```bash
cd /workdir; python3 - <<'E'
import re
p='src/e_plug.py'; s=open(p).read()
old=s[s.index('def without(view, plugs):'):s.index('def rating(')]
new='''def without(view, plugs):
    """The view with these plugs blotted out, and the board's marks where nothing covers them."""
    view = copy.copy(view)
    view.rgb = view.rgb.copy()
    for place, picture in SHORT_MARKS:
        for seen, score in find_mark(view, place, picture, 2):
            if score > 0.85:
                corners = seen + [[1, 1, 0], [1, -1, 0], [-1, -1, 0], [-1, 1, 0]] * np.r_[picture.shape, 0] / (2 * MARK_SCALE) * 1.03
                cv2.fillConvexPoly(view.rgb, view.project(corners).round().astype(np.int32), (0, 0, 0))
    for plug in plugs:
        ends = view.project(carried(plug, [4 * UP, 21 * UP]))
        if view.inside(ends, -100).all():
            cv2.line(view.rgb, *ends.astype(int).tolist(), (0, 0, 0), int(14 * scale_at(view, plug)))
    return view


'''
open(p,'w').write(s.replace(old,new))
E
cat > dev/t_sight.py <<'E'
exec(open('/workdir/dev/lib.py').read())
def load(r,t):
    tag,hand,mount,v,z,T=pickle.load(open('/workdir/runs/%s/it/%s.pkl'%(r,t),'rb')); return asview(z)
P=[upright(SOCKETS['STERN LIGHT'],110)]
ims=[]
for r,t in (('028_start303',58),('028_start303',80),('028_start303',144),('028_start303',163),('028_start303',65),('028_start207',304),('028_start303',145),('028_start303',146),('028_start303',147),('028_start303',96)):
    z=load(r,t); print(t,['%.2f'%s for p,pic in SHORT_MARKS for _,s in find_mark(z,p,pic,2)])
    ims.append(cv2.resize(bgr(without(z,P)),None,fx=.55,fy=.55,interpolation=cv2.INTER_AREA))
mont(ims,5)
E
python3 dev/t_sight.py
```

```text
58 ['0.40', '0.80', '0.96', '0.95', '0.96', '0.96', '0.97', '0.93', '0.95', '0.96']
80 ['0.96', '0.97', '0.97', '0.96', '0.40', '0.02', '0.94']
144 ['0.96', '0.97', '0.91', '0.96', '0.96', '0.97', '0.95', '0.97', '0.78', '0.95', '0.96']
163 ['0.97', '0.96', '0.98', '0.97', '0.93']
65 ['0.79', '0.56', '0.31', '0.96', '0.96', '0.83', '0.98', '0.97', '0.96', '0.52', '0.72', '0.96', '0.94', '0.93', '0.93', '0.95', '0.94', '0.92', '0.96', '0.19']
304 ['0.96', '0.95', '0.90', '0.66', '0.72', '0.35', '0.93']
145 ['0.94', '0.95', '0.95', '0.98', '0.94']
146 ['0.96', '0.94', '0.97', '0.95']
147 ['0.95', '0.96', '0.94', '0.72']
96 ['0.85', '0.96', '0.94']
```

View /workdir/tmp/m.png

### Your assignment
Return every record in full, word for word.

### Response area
```bash
cd /workdir; python3 - <<'E'
import re
p='src/e_plug.py'; s=open(p).read()
old=s[s.index('def without(view, plugs):'):s.index('def rating(')]
new='''def without(view, plugs):
    """The view with these plugs blotted out, and the board's marks where nothing covers them."""
    view = copy.copy(view)
    view.rgb = view.rgb.copy()
    for place, picture in SHORT_MARKS:
        for seen, score in find_mark(view, place, picture, 2):
            if score > 0.85:
                corners = seen + [[1, 1, 0], [1, -1, 0], [-1, -1, 0], [-1, 1, 0]] * np.r_[picture.shape, 0] / (2 * MARK_SCALE) * 1.03
                cv2.fillConvexPoly(view.rgb, view.project(corners).round().astype(np.int32), (0, 0, 0))
    for plug in plugs:
        ends = view.project(carried(plug, [4 * UP, 21 * UP]))
        if view.inside(ends, -100).all():
            cv2.line(view.rgb, *ends.astype(int).tolist(), (0, 0, 0), int(14 * scale_at(view, plug)))
    return view


'''
open(p,'w').write(s.replace(old,new))
E
cat > dev/t_sight.py <<'E'
exec(open('/workdir/dev/lib.py').read())
def load(r,t):
    tag,hand,mount,v,z,T=pickle.load(open('/workdir/runs/%s/it/%s.pkl'%(r,t),'rb')); return asview(z)
P=[upright(SOCKETS['STERN LIGHT'],110)]
ims=[]
for r,t in (('028_start303',58),('028_start303',80),('028_start303',144),('028_start303',163),('028_start303',65),('028_start207',304),('028_start303',145),('028_start303',146),('028_start303',147),('028_start303',96)):
    z=load(r,t); print(t,['%.2f'%s for p,pic in SHORT_MARKS for _,s in find_mark(z,p,pic,2)])
    ims.append(cv2.resize(bgr(without(z,P)),None,fx=.55,fy=.55,interpolation=cv2.INTER_AREA))
mont(ims,5)
E
python3 dev/t_sight.py
```

```text
58 ['0.40', '0.80', '0.96', '0.95', '0.96', '0.96', '0.97', '0.93', '0.95', '0.96']
80 ['0.96', '0.97', '0.97', '0.96', '0.40', '0.02', '0.94']
144 ['0.96', '0.97', '0.91', '0.96', '0.96', '0.97', '0.95', '0.97', '0.78', '0.95', '0.96']
163 ['0.97', '0.96', '0.98', '0.97', '0.93']
65 ['0.79', '0.56', '0.31', '0.96', '0.96', '0.83', '0.98', '0.97', '0.96', '0.52', '0.72', '0.96', '0.94', '0.93', '0.93', '0.95', '0.94', '0.92', '0.96', '0.19']
304 ['0.96', '0.95', '0.90', '0.66', '0.72', '0.35', '0.93']
145 ['0.94', '0.95', '0.95', '0.98', '0.94']
146 ['0.96', '0.94', '0.97', '0.95']
147 ['0.95', '0.96', '0.94', '0.72']
96 ['0.85', '0.96', '0.94']
```

View /workdir/tmp/m.png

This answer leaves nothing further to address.